My family once had real people, who have since become ghosts. Generations of ‘people of substance,’ as my mother would say. King alcohol was another substance besides their individual characters, but four generations had amazing stories before I came into the picture.
Although he rarely spoke of his people, my dad’s ‘old country’ was half-Canadian, Ontario, Scots-Irish Presbyterian. His father was the only son from a second marriage of two Irish immigrants, who like thousands of others, moved from Boign, Armah, or County Down, Ireland during the exodus. They were politically ‘Orange,’ in the conflict of their day.
Nineteen year-old Nora Logan, my great grandmother, sailed on one of the awful ships and arrived alone in Markdale, Ontario. She married, had a son, and became a widow when her judge husband died. What type of home did she come from? Was it a thatched roof with geranium flowerpot in the windowsill, or a Georgian townhouse? Did she leave a family behind? No answers.
My father never spoke to me of his grandmother, but my Canadian second cousin gave me her gold wedding band as a keepsake. Tiny little thing. The family album has two pictures of her, standing beside my grandfather as a young man, and another small black and white portrait of her as a bald old woman in a really bad white wig, wrinkled apple-face doll, barely smiling at the camera. I was told that my grandfather was a tall brown haired handsome young man with piercing brown eyes, a kindly manner, and a deep robust belly laugh. Good for a doctor.

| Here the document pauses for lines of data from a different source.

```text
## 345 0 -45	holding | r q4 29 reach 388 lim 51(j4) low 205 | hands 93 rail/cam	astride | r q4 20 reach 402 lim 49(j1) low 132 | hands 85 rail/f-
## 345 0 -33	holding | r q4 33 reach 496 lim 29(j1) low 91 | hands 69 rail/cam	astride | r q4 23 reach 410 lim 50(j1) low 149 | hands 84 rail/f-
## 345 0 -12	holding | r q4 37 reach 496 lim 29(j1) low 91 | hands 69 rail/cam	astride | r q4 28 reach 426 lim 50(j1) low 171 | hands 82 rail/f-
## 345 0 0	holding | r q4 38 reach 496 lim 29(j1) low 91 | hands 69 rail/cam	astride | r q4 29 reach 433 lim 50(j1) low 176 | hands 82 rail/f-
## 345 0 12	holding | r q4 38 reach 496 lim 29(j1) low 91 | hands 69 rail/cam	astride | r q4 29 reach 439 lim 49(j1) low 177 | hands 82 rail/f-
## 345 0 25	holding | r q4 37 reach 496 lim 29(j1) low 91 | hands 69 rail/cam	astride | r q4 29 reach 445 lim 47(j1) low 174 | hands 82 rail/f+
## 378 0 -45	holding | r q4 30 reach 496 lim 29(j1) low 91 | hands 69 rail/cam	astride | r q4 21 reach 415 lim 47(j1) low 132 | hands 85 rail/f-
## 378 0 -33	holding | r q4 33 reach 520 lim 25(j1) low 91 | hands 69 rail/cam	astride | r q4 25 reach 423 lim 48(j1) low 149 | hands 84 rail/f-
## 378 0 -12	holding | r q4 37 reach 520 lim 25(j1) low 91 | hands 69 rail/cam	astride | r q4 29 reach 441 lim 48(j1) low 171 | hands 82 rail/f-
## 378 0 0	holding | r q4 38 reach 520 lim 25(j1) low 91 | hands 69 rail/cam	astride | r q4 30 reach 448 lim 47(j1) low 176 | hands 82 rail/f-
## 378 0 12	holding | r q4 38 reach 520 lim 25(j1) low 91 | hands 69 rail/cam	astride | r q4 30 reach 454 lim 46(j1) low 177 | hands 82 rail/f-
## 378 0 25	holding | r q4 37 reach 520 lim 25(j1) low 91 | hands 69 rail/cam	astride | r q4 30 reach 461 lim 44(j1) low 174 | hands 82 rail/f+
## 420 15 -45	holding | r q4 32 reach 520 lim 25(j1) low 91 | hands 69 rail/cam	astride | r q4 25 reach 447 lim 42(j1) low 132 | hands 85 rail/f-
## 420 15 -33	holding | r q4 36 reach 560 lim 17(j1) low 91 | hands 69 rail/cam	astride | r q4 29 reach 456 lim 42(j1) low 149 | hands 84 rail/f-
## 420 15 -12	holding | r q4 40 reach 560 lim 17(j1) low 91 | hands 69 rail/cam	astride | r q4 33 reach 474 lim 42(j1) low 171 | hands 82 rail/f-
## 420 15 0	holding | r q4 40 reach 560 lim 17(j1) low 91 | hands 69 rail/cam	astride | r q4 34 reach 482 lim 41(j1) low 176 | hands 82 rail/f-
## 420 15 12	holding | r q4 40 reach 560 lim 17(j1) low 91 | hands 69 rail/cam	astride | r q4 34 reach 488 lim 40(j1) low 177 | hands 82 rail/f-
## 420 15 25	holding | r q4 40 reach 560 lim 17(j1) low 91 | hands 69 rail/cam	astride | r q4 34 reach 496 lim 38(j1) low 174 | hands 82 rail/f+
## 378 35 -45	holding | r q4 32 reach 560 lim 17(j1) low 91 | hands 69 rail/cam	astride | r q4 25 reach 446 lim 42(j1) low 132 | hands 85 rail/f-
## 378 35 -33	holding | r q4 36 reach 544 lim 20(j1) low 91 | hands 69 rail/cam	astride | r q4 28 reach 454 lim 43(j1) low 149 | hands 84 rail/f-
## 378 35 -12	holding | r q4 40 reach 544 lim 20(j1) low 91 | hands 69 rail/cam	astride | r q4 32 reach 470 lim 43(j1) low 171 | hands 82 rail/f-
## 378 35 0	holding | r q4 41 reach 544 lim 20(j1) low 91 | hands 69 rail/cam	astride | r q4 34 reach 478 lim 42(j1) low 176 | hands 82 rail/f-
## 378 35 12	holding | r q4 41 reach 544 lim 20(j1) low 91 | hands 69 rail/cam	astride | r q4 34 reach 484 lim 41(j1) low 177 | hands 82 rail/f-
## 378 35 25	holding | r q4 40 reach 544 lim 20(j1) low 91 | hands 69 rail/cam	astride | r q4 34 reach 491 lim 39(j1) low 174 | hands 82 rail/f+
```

Nora struggled to support her only son through medical school, and I’ll never know how my grandfather felt about growing up without a father. Family lore tells how Canadian medical students needed their own cadaver for studies in olden times. Since he wasn’t rich, young Percy somehow managed to purchase individual body parts from cadavers and bring them to his mother, who boiled and sterilized the bones, and he built his own skeleton. He graduated and became a surgeon during WWI, where he met my grandmother, an American nurse. They worked together in the French trenches and battlefield hospitals. I have a couple of photographs of my grandfather performing surgery.
They were part of what we now label as ‘the lost generation,’ who came back to North America completely altered from battle horrors. No wonder they drank. Yet, the drinking was not the solution to being lost, and so many hearts were broken because of it.
Still, I respect their memories. There must have been love.